Taxonomic Key to Copicerus Species
1. — Frons with 2 black transverse bands (or large dark patches), contrasted with tan or pale brown at frontoclypeal suture and between black bands (at lower margin of compound eye); mesothorax tan medially, dark brown laterally Copicerus swartzi Stål
1′.— Frons variously brown speckled or dark dorsally and paler ventrally; mesothorax varied 2
2. — Prothorax often speckled brown and slightly to distinctly darker laterally; mesothorax bicolored, pale medially, darker laterally; frons variously speckled (sparsely to densely) C. irroratus Swartz
2′.— Pro- and mesothorax uniformly colored (except mesoscutellum may be paler); frons uniformly colored or speckled 3
3. — Frons uniformly colored; scutellum of mesothorax pale C. obscurus (Guérin-Méneville)
3′.— Frons sparsely speckled dorsally, uniformly pale below level of compound eyes C. insignicornis Lethierry
The life histories of Copicerus species have never been investigated. Immatures are known (e.g., Bartlett 2014) but have not been investigated in vivo. Delphacids generally feed on graminoids (e.g., Poaceae, Juncaceae, and Cyperaceae), but some groups are associated with dicots such as Asteraceae (Wilson et al. 1994; Urban et al. 2010). However, the Asiracinae are the basal branch of Delphacidae (Urban et al. 2010) with uncertain plant associations. Within the Asiracini, reliable host associations are available only for the widespread Palearctic species Asiraca clavicornis (F.), which is polyphagous on dicots (Wilson et al. 1994; Nickel 2003). Our observation of C. irroratus on S. edule is consistent with the notion that Copicerus may also be associated with dicots, but it is unclear whether Copicerus was feeding or transient on Sechium. No clear host association has otherwise been made for any Copicerus species; it was not included in the planthopper host compilation by Wilson et al. (1994), and only 3 of 106 C. irroratus specimens in the TTCN database (TTCN 2014) provide host associations (namely, Carya sp., Juglandaceae in USA: Mississippi; Oryza sativa L., Poaceae in Mexico: Durango; and Poa, Poaceae in USA: Pennsylvania), providing a conflicting picture of possible host associations.
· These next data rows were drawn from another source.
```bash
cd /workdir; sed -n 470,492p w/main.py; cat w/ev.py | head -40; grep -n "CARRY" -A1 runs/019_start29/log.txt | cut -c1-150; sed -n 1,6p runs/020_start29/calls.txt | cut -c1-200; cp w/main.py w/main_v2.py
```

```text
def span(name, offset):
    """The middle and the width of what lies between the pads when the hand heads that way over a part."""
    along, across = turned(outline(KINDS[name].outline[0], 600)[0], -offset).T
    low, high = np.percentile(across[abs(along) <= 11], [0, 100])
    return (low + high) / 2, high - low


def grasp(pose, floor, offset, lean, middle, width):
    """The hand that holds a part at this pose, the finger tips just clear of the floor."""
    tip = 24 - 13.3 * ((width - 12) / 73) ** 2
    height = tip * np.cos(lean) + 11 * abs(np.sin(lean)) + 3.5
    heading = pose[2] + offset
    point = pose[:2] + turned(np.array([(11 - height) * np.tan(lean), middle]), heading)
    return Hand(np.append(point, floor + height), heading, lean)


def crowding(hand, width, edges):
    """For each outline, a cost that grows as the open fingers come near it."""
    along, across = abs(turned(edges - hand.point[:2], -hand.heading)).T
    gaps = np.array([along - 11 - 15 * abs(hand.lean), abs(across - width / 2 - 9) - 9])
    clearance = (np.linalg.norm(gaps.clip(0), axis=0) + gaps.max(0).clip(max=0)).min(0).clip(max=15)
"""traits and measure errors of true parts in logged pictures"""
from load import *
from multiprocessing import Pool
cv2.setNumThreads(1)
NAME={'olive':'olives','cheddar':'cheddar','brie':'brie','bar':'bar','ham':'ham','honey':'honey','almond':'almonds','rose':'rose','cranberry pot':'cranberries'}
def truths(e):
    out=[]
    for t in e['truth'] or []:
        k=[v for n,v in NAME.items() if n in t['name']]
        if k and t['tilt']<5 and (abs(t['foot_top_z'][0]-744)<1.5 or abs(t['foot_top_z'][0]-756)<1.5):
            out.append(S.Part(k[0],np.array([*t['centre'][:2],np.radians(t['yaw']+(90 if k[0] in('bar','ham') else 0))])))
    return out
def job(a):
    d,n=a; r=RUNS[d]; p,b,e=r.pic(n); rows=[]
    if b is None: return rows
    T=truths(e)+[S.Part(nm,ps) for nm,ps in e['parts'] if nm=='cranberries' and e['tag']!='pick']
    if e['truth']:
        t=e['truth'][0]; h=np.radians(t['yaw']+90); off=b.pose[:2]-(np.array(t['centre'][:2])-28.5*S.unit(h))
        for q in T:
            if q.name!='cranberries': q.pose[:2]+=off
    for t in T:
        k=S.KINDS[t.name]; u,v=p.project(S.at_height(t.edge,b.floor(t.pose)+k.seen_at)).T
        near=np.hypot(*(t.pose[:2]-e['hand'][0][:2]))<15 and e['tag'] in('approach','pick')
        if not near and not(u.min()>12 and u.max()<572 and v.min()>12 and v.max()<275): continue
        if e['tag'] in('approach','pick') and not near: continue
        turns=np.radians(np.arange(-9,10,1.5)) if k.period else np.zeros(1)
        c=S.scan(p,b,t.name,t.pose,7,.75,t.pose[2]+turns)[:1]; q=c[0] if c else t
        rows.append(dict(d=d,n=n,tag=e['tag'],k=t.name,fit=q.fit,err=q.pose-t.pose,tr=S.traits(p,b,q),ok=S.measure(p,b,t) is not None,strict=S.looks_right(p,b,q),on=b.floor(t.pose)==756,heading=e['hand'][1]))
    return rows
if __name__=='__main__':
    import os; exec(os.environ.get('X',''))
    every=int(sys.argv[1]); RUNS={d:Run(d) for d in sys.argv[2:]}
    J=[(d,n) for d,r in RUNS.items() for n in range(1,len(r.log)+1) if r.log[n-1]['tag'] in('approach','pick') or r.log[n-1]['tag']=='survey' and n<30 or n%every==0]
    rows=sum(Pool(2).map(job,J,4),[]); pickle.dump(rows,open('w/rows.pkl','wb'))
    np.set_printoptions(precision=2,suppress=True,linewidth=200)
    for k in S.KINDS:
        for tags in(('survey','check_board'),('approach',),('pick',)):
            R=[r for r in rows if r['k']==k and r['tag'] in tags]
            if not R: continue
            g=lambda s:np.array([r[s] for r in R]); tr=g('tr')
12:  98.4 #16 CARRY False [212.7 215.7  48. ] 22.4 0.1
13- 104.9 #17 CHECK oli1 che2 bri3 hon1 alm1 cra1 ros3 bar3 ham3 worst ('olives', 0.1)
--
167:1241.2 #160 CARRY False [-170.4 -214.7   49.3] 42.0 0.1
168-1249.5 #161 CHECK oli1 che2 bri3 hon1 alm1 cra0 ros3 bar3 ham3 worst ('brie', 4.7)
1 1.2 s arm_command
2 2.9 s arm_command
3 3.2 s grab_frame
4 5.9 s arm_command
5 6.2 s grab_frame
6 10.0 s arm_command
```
This report was partially supported by COLCIENCIAS (Grant No. 1127-569-34563, Contract RC No. 0006-2013) and Universidad de Caldas. We thank Don Fernando for the opportunity to develop our research on his farm, Oscar Betancourt for support with photography, and Lucimar Gomes Dias for the support of the Laboratorio de Colecciones Biológicas (Universidad de Caldas, Colombia). We also thank Hans Mejlon (UZIU) and Gunvi Lindberg (NHRS) for providing photographs of type specimens, and Thierry Bourgoin (MNHN) and Manfred Asche (ZMHB) for specimen loans, including the type specimen of A. insignicornis.